Electricity, housing, and the fear of scale

Consider electricity. India’s power shortages are often attributed to rising population and consumption. But electricity is not scarce because Indians use too much of it. It is scarce because generation, transmission, and distribution have long been subject to policy distortions, state monopolies, and financial mismanagement.

Where private generation has been allowed to scale, capacity has increased. Where competition has been encouraged, efficiency has followed. The lesson is simple: if you want more electricity, let more players generate it, transmit it, and sell it.

Housing tells a similar story. India’s cities are bursting at the seams not because migration is unnatural, but because urban planning is hostile to growth. Floor space index limits, outdated zoning laws, and endless approvals ensure that supply never catches up with demand. The result is slums, informal housing, and inflated rents—all blamed, conveniently, on population.

Education and healthcare: Sectors frozen in time

Education and healthcare are perhaps the clearest examples of how population becomes a scapegoat for policy failure. India has millions of young people, yet quality schools and colleges remain scarce. Why? Because education is treated as a moral domain rather than an economic one. Entry barriers are high, curricula are rigid, and innovation is discouraged. Private players are allowed in, but tightly leashed.

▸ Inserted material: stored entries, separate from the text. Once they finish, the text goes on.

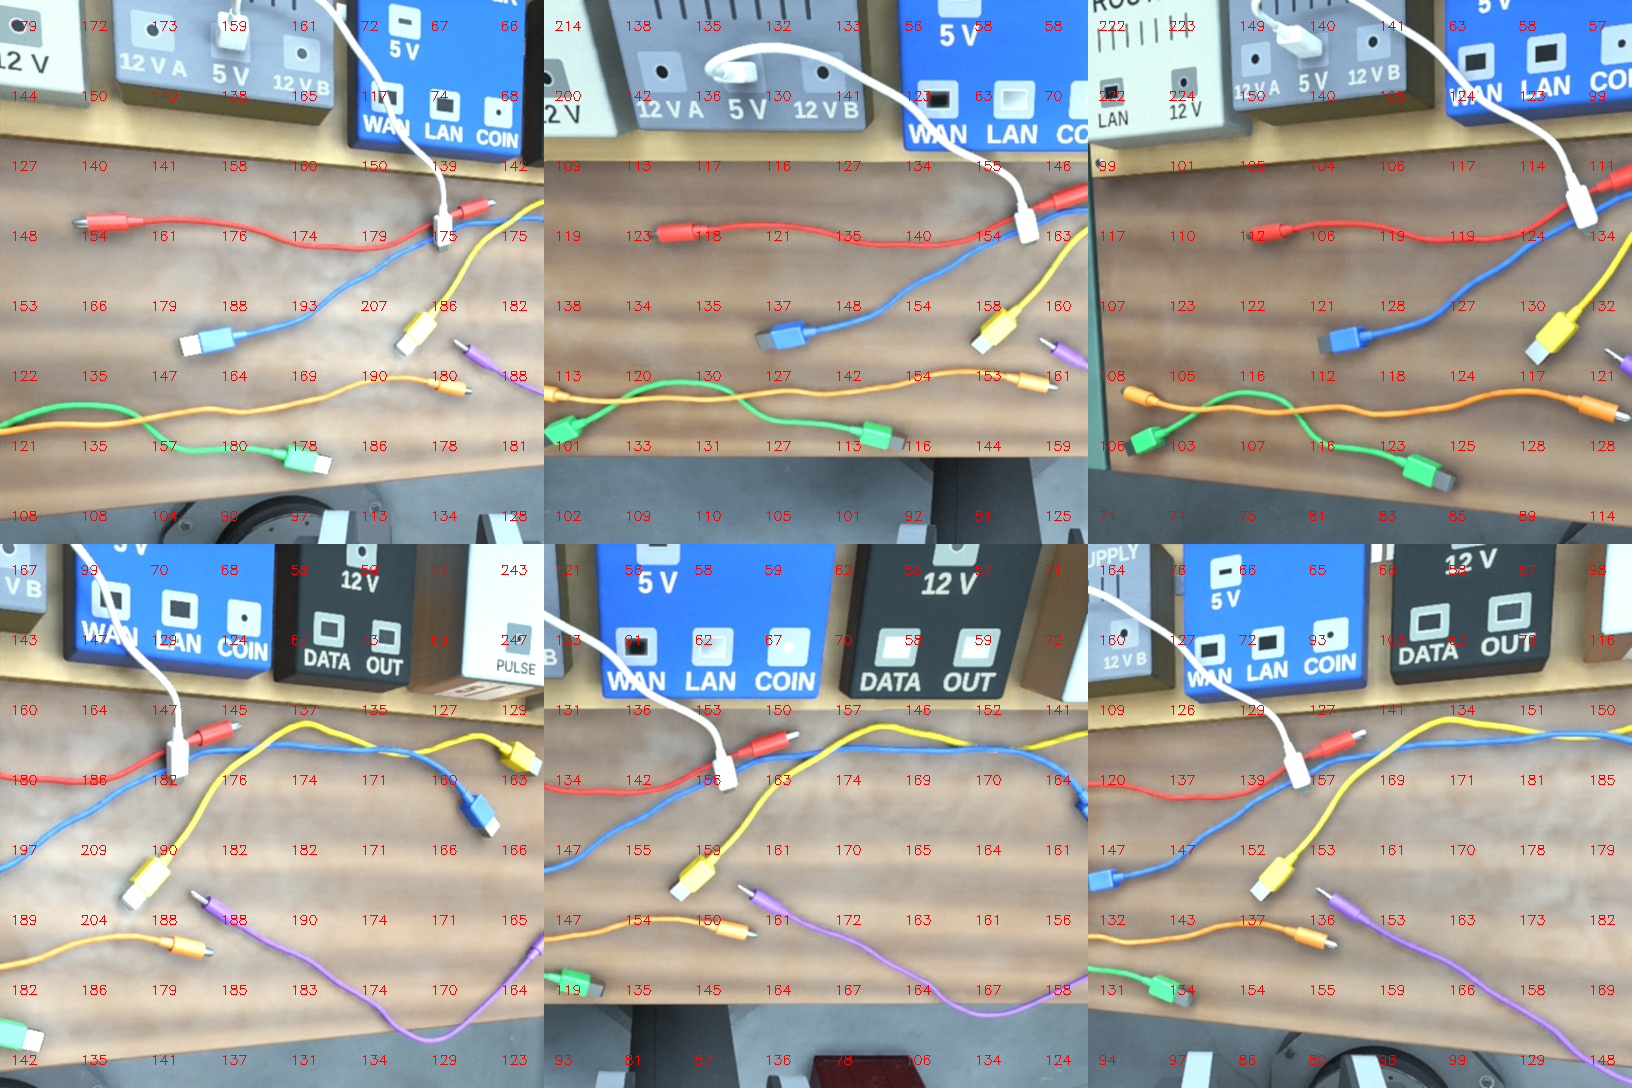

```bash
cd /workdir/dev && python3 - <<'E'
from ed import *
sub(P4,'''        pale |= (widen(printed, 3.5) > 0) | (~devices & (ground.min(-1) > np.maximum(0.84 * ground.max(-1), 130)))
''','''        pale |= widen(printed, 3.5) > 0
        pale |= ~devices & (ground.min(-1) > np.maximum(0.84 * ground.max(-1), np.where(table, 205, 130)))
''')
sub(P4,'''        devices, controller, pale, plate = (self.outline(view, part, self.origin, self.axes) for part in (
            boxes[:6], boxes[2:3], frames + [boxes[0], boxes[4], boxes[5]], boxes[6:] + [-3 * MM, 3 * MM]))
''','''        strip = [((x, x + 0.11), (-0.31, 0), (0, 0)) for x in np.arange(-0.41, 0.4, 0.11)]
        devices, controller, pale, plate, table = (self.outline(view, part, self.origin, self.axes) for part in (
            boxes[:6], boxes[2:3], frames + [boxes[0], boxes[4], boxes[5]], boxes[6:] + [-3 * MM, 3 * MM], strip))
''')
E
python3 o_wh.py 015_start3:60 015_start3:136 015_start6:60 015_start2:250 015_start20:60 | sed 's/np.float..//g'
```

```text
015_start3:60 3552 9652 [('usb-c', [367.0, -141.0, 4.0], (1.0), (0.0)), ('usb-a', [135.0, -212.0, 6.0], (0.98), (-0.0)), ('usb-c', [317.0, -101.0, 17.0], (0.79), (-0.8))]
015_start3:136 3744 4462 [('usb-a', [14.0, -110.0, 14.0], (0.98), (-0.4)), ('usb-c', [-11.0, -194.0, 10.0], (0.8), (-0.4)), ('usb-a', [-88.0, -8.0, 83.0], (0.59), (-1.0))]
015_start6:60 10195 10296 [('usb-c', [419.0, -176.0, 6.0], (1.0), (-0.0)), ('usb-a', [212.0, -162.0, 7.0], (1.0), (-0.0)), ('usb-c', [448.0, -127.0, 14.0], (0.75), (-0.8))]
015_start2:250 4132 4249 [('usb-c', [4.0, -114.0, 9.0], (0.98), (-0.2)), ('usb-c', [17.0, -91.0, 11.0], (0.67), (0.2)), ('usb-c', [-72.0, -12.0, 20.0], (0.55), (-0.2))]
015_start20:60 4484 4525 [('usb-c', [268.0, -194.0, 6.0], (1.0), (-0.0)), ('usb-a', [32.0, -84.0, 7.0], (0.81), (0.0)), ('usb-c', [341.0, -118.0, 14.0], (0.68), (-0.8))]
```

Healthcare suffers from the same contradictions. India needs thousands of new hospitals, clinics, and medical colleges. Instead of enabling rapid expansion, policies limit seats, restrict investment, and overregulate pricing. Doctors and nurses are in short supply not because people are many, but because training capacity is artificially capped.

In both sectors, liberalization is viewed with suspicion, even as public systems struggle under impossible loads.

The Economics we pretend not to understand

The underlying logic is not complicated. More freedom leads to more investment. More investment leads to more supply. More supply lowers costs and improves quality. This is not ideology; it is basic economics.

Countries that embraced this logic transformed population growth into prosperity. China, often cited as a cautionary tale of overpopulation, did not lift hundreds of millions out of poverty by reducing its population. It did so by liberalizing production, welcoming investment, and building relentlessly at scale.

India, by contrast, liberalized selectively and hesitantly. Where it did so—telecom, aviation, parts of manufacturing—the results were dramatic. Prices fell, access expanded, and quality improved. Where it did not, scarcity persisted.

Blaming people is politically convenient

There is another reason population remains the default excuse: it absolves decision-makers of responsibility. If the problem is “too many people,” then no one is accountable. Policies are not questioned. Systems are not reformed. The status quo survives.

Blaming population also carries a subtle moral judgment—that people are somehow at fault for existing, aspiring, and demanding basic services. This mindset quietly shifts the burden of failure from institutions to citizens.

It is a deeply anti-democratic idea.

India stands at a crossroads. One path continues the familiar cycle: regulate, restrict, underbuild, and then blame population for the resulting shortages. This path leads to perpetual frustration, social tension, and wasted potential.

The other path is harder but more honest. It accepts population as a given and builds accordingly. It liberalizes sectors that matter, simplifies approvals, encourages scale, and treats private investment as a partner rather than a threat.

This path does not guarantee perfection. But it guarantees progress.

It’s mismanagement: Stop apologizing for high population

India does not need fewer people. It needs more confidence in its ability to build for them. A large population is not an excuse for failure; it is a test of governance. Countries fail not because they have too many citizens, but because they refuse to empower production at scale.

The choice is stark. Either India liberalizes, builds, and produces for its millions—or it continues to blame those very millions for wanting electricity, housing, education, healthcare, and dignity. Population is not the problem. The refusal to build for it is.